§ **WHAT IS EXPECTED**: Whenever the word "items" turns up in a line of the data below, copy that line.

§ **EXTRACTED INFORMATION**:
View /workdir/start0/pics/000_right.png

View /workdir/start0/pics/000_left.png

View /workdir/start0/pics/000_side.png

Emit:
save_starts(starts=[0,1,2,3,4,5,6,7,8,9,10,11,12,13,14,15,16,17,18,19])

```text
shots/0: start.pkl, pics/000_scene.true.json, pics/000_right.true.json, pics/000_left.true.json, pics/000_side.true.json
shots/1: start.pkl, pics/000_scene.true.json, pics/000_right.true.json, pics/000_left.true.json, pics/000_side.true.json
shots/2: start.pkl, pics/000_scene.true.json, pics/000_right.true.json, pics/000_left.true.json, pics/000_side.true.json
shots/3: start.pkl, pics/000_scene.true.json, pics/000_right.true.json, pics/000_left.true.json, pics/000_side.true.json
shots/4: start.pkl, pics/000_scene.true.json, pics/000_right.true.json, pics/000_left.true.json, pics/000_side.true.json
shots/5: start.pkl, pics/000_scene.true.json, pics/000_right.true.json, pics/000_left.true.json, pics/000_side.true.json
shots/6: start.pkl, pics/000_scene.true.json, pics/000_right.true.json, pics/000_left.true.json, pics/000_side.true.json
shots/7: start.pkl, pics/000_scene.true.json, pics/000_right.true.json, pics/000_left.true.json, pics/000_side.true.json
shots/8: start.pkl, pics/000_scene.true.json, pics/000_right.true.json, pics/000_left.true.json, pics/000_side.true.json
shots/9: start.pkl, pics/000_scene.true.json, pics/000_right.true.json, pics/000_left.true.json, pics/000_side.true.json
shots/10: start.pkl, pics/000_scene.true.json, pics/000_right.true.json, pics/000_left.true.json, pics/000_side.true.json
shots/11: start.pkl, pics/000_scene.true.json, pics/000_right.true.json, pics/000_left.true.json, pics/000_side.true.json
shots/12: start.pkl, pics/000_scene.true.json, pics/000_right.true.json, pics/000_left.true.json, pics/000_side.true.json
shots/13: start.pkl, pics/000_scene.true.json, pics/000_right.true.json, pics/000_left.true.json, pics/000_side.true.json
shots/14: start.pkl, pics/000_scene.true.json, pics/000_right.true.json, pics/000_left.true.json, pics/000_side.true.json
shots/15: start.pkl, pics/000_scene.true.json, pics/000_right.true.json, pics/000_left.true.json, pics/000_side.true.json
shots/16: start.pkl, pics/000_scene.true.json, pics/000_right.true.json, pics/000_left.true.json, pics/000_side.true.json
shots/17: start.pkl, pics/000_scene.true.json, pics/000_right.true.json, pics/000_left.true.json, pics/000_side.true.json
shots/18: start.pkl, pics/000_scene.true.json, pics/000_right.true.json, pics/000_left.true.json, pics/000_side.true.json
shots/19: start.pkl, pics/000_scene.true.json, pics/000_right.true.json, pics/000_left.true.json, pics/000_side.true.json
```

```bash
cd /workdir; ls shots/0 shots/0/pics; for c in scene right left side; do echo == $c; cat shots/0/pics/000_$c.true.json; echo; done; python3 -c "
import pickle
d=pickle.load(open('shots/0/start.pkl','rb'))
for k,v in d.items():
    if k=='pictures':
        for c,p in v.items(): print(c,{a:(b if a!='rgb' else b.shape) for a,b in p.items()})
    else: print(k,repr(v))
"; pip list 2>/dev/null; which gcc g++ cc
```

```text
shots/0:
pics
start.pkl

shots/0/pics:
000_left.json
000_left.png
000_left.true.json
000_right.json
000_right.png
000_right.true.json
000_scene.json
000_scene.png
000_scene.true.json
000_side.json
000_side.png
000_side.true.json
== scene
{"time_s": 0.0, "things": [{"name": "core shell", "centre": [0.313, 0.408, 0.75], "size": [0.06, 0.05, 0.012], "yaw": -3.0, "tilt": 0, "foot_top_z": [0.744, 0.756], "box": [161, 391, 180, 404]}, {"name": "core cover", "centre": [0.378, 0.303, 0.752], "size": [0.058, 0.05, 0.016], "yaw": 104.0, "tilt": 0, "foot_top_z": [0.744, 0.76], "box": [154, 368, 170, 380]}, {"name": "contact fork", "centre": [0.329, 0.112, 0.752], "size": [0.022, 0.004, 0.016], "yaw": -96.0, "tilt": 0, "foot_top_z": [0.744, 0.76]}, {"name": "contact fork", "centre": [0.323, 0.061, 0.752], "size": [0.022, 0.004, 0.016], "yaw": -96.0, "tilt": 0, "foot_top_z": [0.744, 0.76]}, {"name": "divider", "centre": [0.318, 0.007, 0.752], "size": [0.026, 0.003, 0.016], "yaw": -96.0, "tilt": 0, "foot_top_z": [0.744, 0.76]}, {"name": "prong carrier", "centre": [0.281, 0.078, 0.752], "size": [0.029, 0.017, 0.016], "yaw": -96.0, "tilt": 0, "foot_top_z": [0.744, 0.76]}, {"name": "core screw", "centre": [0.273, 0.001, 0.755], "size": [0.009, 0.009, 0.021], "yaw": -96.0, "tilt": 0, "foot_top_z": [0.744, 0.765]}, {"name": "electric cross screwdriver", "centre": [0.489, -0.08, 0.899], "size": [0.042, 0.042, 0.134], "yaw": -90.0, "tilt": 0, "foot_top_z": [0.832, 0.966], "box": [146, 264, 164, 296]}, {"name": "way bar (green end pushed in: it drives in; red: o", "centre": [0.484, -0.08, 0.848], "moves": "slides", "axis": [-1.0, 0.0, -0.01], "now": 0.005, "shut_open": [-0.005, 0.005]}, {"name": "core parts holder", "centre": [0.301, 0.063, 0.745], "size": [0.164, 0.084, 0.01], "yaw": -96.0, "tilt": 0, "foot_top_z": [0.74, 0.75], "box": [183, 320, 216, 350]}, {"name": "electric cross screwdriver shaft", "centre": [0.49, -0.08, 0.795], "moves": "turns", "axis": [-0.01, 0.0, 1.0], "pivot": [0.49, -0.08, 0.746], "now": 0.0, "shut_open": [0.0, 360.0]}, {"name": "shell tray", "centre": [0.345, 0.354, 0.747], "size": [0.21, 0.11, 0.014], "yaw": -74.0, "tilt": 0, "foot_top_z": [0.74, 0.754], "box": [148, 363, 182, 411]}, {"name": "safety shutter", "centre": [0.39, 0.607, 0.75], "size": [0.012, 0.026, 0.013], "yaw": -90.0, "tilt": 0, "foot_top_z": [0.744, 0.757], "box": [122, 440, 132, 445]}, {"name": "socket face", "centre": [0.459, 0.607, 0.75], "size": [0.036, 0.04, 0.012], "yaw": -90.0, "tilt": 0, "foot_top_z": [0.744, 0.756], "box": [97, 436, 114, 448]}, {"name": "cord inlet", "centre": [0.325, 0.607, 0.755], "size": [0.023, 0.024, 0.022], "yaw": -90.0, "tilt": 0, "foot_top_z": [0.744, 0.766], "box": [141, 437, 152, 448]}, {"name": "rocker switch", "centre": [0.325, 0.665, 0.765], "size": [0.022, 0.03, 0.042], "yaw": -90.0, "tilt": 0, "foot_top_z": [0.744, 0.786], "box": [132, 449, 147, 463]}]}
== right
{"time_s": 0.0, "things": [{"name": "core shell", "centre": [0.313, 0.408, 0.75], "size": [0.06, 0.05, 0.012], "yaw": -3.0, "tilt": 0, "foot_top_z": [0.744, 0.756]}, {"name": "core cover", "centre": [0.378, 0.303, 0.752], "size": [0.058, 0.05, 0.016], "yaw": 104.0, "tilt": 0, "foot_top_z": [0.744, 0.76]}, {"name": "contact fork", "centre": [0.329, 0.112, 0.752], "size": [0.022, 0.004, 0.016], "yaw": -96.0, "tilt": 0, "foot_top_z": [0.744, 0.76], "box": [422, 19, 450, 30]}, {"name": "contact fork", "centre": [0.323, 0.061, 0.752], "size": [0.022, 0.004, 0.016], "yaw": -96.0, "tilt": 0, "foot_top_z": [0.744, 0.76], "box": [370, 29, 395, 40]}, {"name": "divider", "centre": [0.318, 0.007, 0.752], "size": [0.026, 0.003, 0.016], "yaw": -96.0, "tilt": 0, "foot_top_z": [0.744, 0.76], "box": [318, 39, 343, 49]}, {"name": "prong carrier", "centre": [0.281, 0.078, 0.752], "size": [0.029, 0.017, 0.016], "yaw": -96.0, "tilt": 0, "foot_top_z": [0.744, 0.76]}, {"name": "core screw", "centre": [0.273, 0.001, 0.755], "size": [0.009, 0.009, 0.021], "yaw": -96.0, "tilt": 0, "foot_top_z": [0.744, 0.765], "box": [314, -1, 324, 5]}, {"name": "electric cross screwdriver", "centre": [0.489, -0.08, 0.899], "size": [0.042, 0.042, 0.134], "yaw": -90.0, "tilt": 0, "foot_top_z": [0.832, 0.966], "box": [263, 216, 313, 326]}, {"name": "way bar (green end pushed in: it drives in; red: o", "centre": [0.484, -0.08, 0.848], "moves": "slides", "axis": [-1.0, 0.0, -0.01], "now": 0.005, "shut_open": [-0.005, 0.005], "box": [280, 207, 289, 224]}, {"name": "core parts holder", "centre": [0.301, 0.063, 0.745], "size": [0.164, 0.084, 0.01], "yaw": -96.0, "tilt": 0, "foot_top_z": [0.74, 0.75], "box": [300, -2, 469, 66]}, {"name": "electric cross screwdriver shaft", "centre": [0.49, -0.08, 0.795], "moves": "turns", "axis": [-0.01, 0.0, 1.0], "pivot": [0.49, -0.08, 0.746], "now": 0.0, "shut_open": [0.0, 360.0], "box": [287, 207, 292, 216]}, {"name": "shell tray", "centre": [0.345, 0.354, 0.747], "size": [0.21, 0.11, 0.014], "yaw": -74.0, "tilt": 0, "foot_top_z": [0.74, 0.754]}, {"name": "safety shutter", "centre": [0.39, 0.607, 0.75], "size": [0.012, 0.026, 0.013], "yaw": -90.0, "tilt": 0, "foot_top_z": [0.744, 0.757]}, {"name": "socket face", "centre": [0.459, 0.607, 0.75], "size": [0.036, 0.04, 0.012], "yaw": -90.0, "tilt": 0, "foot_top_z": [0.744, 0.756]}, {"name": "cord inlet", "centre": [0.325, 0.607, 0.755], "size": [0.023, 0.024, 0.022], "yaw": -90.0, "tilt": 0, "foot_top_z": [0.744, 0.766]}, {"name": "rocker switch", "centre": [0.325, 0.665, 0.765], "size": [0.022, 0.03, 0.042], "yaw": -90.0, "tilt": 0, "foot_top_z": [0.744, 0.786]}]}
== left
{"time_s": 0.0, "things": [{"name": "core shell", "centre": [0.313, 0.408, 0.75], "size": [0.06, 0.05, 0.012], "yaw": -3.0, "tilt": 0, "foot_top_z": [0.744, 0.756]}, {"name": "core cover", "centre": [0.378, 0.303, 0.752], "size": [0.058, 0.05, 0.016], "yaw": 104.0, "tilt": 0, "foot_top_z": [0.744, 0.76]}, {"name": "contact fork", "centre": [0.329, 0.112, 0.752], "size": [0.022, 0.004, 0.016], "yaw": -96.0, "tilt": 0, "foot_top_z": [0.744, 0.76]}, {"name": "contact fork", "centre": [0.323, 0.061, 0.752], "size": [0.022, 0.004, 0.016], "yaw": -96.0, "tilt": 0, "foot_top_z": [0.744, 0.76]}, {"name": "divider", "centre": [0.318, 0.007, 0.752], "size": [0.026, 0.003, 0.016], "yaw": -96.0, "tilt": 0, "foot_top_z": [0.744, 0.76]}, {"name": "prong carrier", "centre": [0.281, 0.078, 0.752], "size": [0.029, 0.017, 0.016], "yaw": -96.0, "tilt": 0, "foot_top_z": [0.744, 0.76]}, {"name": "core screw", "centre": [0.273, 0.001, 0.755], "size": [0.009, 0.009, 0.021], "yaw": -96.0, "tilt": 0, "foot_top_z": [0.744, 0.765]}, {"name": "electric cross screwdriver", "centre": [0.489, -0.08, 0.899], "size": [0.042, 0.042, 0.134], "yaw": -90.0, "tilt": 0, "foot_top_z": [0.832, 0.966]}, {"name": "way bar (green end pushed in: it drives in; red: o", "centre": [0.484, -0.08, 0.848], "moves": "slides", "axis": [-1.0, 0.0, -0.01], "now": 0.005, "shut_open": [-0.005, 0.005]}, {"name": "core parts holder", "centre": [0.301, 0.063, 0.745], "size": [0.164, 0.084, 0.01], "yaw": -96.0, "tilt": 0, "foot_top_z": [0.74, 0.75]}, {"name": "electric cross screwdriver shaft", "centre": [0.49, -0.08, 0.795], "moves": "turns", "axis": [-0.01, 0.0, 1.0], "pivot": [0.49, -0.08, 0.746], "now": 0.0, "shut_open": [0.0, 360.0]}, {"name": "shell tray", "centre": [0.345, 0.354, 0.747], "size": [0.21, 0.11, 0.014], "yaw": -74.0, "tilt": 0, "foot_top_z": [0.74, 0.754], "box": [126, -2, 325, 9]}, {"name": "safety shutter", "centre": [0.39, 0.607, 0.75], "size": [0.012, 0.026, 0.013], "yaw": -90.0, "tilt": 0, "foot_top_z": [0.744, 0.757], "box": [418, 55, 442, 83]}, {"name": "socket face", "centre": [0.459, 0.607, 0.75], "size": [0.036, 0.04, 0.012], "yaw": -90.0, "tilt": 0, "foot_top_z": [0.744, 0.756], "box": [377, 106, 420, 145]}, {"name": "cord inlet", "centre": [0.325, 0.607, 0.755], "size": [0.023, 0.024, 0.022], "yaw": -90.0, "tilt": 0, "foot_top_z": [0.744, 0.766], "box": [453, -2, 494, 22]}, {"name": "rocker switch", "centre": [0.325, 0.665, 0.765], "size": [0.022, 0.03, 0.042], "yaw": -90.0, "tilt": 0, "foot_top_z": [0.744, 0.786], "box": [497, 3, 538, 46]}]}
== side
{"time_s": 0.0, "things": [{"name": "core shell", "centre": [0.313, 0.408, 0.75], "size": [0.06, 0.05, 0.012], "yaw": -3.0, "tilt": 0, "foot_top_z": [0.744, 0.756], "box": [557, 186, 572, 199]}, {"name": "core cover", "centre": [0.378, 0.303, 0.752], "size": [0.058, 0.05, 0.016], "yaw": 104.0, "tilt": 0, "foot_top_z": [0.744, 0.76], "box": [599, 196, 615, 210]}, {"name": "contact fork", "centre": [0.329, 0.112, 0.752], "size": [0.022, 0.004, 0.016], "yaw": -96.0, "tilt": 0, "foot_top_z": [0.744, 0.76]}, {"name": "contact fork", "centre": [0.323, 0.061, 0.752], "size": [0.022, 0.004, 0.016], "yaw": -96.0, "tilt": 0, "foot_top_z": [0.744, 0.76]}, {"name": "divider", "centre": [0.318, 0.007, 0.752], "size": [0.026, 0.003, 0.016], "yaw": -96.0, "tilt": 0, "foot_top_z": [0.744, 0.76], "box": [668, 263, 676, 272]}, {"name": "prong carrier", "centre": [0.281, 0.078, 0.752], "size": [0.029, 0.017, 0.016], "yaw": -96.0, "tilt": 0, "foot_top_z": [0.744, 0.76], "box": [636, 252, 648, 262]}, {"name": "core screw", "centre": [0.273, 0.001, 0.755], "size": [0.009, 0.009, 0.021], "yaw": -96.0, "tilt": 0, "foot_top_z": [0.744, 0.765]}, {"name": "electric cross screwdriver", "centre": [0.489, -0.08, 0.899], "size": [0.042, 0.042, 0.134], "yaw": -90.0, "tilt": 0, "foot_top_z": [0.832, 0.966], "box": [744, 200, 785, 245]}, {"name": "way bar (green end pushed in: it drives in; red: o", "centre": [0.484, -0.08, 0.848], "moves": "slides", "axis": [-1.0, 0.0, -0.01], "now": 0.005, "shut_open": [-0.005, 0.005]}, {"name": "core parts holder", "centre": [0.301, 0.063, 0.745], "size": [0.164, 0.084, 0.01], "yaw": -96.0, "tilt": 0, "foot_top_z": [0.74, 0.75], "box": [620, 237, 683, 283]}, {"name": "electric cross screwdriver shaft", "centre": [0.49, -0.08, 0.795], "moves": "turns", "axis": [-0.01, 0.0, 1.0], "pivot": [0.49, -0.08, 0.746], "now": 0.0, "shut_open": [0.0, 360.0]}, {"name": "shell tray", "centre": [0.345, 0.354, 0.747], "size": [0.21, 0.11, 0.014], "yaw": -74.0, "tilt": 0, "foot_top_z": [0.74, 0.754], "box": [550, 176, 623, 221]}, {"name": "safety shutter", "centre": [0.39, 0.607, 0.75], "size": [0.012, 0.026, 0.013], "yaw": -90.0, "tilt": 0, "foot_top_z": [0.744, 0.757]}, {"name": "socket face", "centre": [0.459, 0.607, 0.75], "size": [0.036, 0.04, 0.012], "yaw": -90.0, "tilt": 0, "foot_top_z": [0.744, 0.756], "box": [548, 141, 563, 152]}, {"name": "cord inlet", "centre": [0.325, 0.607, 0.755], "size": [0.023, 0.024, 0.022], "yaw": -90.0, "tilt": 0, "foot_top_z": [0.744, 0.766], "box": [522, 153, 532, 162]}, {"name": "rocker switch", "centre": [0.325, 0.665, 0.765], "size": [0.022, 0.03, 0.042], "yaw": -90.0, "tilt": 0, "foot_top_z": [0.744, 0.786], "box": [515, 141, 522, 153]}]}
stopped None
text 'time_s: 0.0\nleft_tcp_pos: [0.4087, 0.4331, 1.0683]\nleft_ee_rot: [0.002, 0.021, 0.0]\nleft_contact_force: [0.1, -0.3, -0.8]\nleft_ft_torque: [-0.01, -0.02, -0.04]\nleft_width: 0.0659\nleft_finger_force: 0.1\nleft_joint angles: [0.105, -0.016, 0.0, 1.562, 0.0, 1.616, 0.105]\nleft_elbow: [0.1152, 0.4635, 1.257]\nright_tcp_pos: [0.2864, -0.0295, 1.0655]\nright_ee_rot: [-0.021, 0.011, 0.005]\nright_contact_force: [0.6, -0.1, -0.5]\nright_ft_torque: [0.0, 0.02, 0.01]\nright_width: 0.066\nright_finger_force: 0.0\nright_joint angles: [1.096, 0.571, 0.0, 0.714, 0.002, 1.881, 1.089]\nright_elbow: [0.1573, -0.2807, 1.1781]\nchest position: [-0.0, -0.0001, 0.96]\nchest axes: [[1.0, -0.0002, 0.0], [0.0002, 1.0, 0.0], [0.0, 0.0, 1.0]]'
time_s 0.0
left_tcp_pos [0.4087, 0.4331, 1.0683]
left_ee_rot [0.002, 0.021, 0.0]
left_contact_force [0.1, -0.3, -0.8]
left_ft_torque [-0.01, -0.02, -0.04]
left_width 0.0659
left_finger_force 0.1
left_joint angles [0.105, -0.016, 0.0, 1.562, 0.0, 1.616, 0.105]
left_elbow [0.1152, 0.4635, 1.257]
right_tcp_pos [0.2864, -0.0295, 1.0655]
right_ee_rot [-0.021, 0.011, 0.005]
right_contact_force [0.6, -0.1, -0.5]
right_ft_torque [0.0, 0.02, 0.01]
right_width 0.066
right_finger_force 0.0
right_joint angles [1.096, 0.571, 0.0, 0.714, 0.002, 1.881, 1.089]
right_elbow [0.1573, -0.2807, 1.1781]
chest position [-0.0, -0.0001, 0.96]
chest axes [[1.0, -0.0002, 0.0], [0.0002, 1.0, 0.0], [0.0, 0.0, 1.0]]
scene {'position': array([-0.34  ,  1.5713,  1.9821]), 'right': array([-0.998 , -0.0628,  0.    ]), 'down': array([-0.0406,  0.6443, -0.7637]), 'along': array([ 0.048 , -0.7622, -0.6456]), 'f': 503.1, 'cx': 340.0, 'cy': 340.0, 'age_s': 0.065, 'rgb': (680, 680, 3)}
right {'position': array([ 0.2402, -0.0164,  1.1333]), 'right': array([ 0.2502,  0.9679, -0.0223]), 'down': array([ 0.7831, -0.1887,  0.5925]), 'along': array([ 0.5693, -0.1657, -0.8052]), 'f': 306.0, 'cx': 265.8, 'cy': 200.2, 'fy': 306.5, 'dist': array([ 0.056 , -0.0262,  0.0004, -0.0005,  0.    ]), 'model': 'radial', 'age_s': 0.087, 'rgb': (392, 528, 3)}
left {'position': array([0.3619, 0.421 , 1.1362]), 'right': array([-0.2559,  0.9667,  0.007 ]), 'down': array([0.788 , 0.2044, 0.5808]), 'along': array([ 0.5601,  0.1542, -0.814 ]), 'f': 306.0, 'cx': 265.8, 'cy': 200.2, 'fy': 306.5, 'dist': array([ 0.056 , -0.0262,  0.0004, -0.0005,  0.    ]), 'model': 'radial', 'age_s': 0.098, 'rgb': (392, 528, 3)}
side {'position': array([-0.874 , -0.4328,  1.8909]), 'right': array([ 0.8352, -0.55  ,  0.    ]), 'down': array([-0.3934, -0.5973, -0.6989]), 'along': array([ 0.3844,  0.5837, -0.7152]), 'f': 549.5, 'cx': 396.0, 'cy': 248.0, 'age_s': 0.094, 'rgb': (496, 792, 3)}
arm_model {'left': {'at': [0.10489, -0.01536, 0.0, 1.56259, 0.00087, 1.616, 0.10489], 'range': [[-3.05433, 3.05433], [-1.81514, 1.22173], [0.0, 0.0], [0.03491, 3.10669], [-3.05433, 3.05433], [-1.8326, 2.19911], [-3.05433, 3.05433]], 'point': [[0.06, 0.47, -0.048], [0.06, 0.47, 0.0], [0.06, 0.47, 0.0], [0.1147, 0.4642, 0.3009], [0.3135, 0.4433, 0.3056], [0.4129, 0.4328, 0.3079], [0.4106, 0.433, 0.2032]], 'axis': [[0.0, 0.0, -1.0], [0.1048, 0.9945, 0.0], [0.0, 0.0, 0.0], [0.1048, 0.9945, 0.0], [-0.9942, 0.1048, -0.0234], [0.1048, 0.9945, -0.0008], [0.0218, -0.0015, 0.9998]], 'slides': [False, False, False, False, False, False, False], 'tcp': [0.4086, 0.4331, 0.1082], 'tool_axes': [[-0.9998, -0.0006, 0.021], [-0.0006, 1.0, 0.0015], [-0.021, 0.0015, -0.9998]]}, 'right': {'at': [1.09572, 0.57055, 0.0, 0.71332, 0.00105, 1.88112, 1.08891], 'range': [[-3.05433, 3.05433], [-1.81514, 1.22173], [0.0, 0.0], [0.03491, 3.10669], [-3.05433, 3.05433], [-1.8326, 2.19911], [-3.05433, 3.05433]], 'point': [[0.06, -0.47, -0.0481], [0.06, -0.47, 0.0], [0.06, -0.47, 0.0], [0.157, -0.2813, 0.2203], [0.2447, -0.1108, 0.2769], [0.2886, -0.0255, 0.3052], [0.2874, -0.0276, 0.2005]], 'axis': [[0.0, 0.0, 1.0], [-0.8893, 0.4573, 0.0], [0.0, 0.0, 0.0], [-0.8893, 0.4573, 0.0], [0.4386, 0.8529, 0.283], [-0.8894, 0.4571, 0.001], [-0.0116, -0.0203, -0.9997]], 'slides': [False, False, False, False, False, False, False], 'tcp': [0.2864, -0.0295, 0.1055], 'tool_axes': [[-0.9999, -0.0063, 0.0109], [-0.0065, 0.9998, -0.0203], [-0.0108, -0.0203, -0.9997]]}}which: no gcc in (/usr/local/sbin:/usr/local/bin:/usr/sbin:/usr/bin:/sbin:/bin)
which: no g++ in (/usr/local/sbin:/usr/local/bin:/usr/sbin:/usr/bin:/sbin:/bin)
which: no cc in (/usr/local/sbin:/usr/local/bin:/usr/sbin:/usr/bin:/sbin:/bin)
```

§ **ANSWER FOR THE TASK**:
for k,v in d.items():
        for c,p in v.items(): print(c,{a:(b if a!='rgb' else b.shape) for a,b in p.items()})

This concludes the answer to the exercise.